In what is the biggest cross-vendor effort of its type since the early ’90s, the OEMs are building and funding projects to “fix Windows.” I can’t go into detail about who is doing what, but some are essentially efforts to find a way to recreate the MacOS.

It hits me that if the BeOS was around and up to date today it would have a ready market and that there is a lot of heavy lifting going on that, while dramatically different from vendor to vendor, is all focused on accomplishing the same things. The most visible efforts are those surrounding the MID platform with the Lenovo effort standing at the front of the pack, but there is a lot going on you don’t see yet that will change the market forever once they are released.

Big Improvements Are Coming

I’m running out of my allotted space, but packaging (Apple likes out-of-box experiences), advertising (expect to see some Apple vs. PC type of ads going the other way), and some truly amazing service technology that will not only identify problems better but fix them automatically and eliminate reboots due to driver updates are all expected shortly.

It will probably take a year or two for all of this to hit the market, but when it does, the market will be forever changed. Anticipate these coming changes and realize that we’ll largely have Apple to thank, both for direction and for being such a great place to incubate people who have now gone and taken what they learned at Apple elsewhere.

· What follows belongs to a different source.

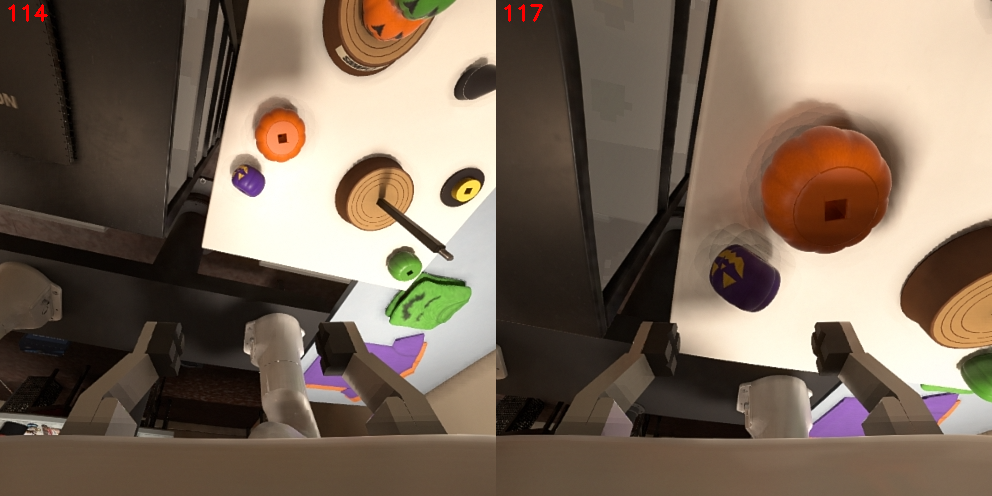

Product of the Week: The GPS Snitch

I’ve always been a James Bond kind of gadget nut and the GPS Snitch has been a lot of fun to play with. It is a small rechargeable battery run connected GPS (Global Positioning System) device that you can put on something that moves (car, backpack, and motorcycle) to track using Google Maps.

I’m tracking my wife, who is on a cross-country trip to pick up a new puppy as I write this. I could not only tell she had stopped at a rest stop but also could actually accurately describe which parking space she was in and what was around her (in terms of permanent plants and buildings) where she had parked.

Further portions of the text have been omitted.